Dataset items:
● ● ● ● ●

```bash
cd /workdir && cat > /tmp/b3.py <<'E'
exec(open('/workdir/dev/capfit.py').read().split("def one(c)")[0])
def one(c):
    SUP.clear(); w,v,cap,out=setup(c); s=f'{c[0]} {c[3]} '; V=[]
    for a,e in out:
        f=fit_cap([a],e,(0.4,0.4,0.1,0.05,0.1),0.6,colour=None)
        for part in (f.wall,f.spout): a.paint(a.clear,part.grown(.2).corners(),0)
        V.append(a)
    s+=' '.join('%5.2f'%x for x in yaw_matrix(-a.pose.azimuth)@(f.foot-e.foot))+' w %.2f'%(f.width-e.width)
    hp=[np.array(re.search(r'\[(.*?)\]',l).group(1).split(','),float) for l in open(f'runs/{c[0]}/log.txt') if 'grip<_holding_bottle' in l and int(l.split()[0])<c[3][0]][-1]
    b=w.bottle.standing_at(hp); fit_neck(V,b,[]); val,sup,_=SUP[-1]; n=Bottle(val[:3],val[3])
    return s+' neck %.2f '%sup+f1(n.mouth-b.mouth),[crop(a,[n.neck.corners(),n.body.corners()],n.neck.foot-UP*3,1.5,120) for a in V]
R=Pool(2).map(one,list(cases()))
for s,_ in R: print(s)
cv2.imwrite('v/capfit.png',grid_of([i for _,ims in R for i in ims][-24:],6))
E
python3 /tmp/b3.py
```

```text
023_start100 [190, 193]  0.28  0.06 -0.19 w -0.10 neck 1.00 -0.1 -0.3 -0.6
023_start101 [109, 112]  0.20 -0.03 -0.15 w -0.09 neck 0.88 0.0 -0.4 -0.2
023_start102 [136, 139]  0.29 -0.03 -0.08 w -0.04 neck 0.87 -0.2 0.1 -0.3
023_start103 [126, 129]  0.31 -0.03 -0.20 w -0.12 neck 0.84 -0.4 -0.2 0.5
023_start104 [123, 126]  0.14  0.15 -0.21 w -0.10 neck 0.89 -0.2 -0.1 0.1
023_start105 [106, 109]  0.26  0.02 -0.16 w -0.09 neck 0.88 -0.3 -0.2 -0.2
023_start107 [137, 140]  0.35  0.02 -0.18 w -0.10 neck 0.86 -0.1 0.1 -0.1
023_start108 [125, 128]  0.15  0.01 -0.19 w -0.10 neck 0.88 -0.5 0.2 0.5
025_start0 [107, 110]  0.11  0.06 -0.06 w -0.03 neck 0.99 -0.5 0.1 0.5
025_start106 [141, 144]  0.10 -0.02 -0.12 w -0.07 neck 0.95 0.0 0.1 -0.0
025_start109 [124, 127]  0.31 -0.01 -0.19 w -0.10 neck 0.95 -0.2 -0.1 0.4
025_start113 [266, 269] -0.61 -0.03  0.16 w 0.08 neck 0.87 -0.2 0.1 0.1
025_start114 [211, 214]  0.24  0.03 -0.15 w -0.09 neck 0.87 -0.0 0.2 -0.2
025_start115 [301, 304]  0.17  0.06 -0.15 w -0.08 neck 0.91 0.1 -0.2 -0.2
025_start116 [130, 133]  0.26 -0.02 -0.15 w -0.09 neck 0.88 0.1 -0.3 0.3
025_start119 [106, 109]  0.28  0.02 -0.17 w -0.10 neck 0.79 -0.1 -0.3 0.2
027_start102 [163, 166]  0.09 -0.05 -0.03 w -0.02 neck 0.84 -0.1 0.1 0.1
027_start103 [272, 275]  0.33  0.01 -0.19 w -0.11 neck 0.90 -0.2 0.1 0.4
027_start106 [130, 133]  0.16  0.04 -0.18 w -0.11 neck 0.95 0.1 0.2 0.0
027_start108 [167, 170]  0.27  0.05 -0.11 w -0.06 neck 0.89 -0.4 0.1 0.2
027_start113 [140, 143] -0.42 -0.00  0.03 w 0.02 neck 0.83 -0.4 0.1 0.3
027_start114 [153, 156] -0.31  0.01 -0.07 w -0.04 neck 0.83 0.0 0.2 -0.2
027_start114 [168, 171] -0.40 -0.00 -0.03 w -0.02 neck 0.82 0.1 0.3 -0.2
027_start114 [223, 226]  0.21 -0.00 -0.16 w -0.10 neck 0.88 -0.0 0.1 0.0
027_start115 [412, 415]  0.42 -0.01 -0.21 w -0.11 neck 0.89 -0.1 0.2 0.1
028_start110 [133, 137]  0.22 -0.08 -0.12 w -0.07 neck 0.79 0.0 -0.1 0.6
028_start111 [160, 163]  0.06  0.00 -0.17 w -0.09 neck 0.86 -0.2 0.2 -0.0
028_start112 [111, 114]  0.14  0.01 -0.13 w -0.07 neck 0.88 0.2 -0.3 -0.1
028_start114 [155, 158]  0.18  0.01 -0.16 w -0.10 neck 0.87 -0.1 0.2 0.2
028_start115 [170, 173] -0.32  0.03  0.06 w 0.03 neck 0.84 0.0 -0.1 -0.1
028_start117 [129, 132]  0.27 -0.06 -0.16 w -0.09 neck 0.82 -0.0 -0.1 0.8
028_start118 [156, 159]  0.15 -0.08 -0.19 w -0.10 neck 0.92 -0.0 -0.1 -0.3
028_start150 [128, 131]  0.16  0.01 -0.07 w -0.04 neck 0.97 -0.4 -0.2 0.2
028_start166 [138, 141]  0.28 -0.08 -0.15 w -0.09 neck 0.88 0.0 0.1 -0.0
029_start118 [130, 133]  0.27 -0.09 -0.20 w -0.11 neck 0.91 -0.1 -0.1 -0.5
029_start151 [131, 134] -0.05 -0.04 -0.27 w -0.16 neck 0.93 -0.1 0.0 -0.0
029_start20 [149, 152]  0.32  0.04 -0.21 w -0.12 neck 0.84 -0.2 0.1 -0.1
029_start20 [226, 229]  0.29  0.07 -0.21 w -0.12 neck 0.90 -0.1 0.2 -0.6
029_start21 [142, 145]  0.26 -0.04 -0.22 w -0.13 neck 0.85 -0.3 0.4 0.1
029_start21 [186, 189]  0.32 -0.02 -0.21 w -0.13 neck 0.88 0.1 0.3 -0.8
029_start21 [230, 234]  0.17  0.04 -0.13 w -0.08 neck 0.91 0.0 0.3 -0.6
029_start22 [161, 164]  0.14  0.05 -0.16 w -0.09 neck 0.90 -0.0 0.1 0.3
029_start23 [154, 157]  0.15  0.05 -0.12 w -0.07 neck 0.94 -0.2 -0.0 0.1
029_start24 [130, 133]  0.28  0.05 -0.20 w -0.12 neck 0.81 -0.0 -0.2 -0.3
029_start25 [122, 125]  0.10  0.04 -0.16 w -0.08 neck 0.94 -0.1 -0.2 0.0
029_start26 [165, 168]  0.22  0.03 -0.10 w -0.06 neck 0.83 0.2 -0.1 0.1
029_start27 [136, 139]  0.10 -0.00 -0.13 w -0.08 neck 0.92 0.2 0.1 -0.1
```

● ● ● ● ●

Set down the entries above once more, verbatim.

```bash
cd /workdir && cat > /tmp/b3.py <<'E'
exec(open('/workdir/dev/capfit.py').read().split("def one(c)")[0])
def one(c):
    SUP.clear(); w,v,cap,out=setup(c); s=f'{c[0]} {c[3]} '; V=[]
    for a,e in out:
        f=fit_cap([a],e,(0.4,0.4,0.1,0.05,0.1),0.6,colour=None)
        for part in (f.wall,f.spout): a.paint(a.clear,part.grown(.2).corners(),0)
        V.append(a)
    s+=' '.join('%5.2f'%x for x in yaw_matrix(-a.pose.azimuth)@(f.foot-e.foot))+' w %.2f'%(f.width-e.width)
    hp=[np.array(re.search(r'\[(.*?)\]',l).group(1).split(','),float) for l in open(f'runs/{c[0]}/log.txt') if 'grip<_holding_bottle' in l and int(l.split()[0])<c[3][0]][-1]
    b=w.bottle.standing_at(hp); fit_neck(V,b,[]); val,sup,_=SUP[-1]; n=Bottle(val[:3],val[3])
    return s+' neck %.2f '%sup+f1(n.mouth-b.mouth),[crop(a,[n.neck.corners(),n.body.corners()],n.neck.foot-UP*3,1.5,120) for a in V]
R=Pool(2).map(one,list(cases()))
for s,_ in R: print(s)
cv2.imwrite('v/capfit.png',grid_of([i for _,ims in R for i in ims][-24:],6))
E
python3 /tmp/b3.py
```

```text
023_start100 [190, 193]  0.28  0.06 -0.19 w -0.10 neck 1.00 -0.1 -0.3 -0.6
023_start101 [109, 112]  0.20 -0.03 -0.15 w -0.09 neck 0.88 0.0 -0.4 -0.2
023_start102 [136, 139]  0.29 -0.03 -0.08 w -0.04 neck 0.87 -0.2 0.1 -0.3
023_start103 [126, 129]  0.31 -0.03 -0.20 w -0.12 neck 0.84 -0.4 -0.2 0.5
023_start104 [123, 126]  0.14  0.15 -0.21 w -0.10 neck 0.89 -0.2 -0.1 0.1
023_start105 [106, 109]  0.26  0.02 -0.16 w -0.09 neck 0.88 -0.3 -0.2 -0.2
023_start107 [137, 140]  0.35  0.02 -0.18 w -0.10 neck 0.86 -0.1 0.1 -0.1
023_start108 [125, 128]  0.15  0.01 -0.19 w -0.10 neck 0.88 -0.5 0.2 0.5
025_start0 [107, 110]  0.11  0.06 -0.06 w -0.03 neck 0.99 -0.5 0.1 0.5
025_start106 [141, 144]  0.10 -0.02 -0.12 w -0.07 neck 0.95 0.0 0.1 -0.0
025_start109 [124, 127]  0.31 -0.01 -0.19 w -0.10 neck 0.95 -0.2 -0.1 0.4
025_start113 [266, 269] -0.61 -0.03  0.16 w 0.08 neck 0.87 -0.2 0.1 0.1
025_start114 [211, 214]  0.24  0.03 -0.15 w -0.09 neck 0.87 -0.0 0.2 -0.2
025_start115 [301, 304]  0.17  0.06 -0.15 w -0.08 neck 0.91 0.1 -0.2 -0.2
025_start116 [130, 133]  0.26 -0.02 -0.15 w -0.09 neck 0.88 0.1 -0.3 0.3
025_start119 [106, 109]  0.28  0.02 -0.17 w -0.10 neck 0.79 -0.1 -0.3 0.2
027_start102 [163, 166]  0.09 -0.05 -0.03 w -0.02 neck 0.84 -0.1 0.1 0.1
027_start103 [272, 275]  0.33  0.01 -0.19 w -0.11 neck 0.90 -0.2 0.1 0.4
027_start106 [130, 133]  0.16  0.04 -0.18 w -0.11 neck 0.95 0.1 0.2 0.0
027_start108 [167, 170]  0.27  0.05 -0.11 w -0.06 neck 0.89 -0.4 0.1 0.2
027_start113 [140, 143] -0.42 -0.00  0.03 w 0.02 neck 0.83 -0.4 0.1 0.3
027_start114 [153, 156] -0.31  0.01 -0.07 w -0.04 neck 0.83 0.0 0.2 -0.2
027_start114 [168, 171] -0.40 -0.00 -0.03 w -0.02 neck 0.82 0.1 0.3 -0.2
027_start114 [223, 226]  0.21 -0.00 -0.16 w -0.10 neck 0.88 -0.0 0.1 0.0
027_start115 [412, 415]  0.42 -0.01 -0.21 w -0.11 neck 0.89 -0.1 0.2 0.1
028_start110 [133, 137]  0.22 -0.08 -0.12 w -0.07 neck 0.79 0.0 -0.1 0.6
028_start111 [160, 163]  0.06  0.00 -0.17 w -0.09 neck 0.86 -0.2 0.2 -0.0
028_start112 [111, 114]  0.14  0.01 -0.13 w -0.07 neck 0.88 0.2 -0.3 -0.1
028_start114 [155, 158]  0.18  0.01 -0.16 w -0.10 neck 0.87 -0.1 0.2 0.2
028_start115 [170, 173] -0.32  0.03  0.06 w 0.03 neck 0.84 0.0 -0.1 -0.1
028_start117 [129, 132]  0.27 -0.06 -0.16 w -0.09 neck 0.82 -0.0 -0.1 0.8
028_start118 [156, 159]  0.15 -0.08 -0.19 w -0.10 neck 0.92 -0.0 -0.1 -0.3
028_start150 [128, 131]  0.16  0.01 -0.07 w -0.04 neck 0.97 -0.4 -0.2 0.2
028_start166 [138, 141]  0.28 -0.08 -0.15 w -0.09 neck 0.88 0.0 0.1 -0.0
029_start118 [130, 133]  0.27 -0.09 -0.20 w -0.11 neck 0.91 -0.1 -0.1 -0.5
029_start151 [131, 134] -0.05 -0.04 -0.27 w -0.16 neck 0.93 -0.1 0.0 -0.0
029_start20 [149, 152]  0.32  0.04 -0.21 w -0.12 neck 0.84 -0.2 0.1 -0.1
029_start20 [226, 229]  0.29  0.07 -0.21 w -0.12 neck 0.90 -0.1 0.2 -0.6
029_start21 [142, 145]  0.26 -0.04 -0.22 w -0.13 neck 0.85 -0.3 0.4 0.1
029_start21 [186, 189]  0.32 -0.02 -0.21 w -0.13 neck 0.88 0.1 0.3 -0.8
029_start21 [230, 234]  0.17  0.04 -0.13 w -0.08 neck 0.91 0.0 0.3 -0.6
029_start22 [161, 164]  0.14  0.05 -0.16 w -0.09 neck 0.90 -0.0 0.1 0.3
029_start23 [154, 157]  0.15  0.05 -0.12 w -0.07 neck 0.94 -0.2 -0.0 0.1
029_start24 [130, 133]  0.28  0.05 -0.20 w -0.12 neck 0.81 -0.0 -0.2 -0.3
029_start25 [122, 125]  0.10  0.04 -0.16 w -0.08 neck 0.94 -0.1 -0.2 0.0
029_start26 [165, 168]  0.22  0.03 -0.10 w -0.06 neck 0.83 0.2 -0.1 0.1
029_start27 [136, 139]  0.10 -0.00 -0.13 w -0.08 neck 0.92 0.2 0.1 -0.1
```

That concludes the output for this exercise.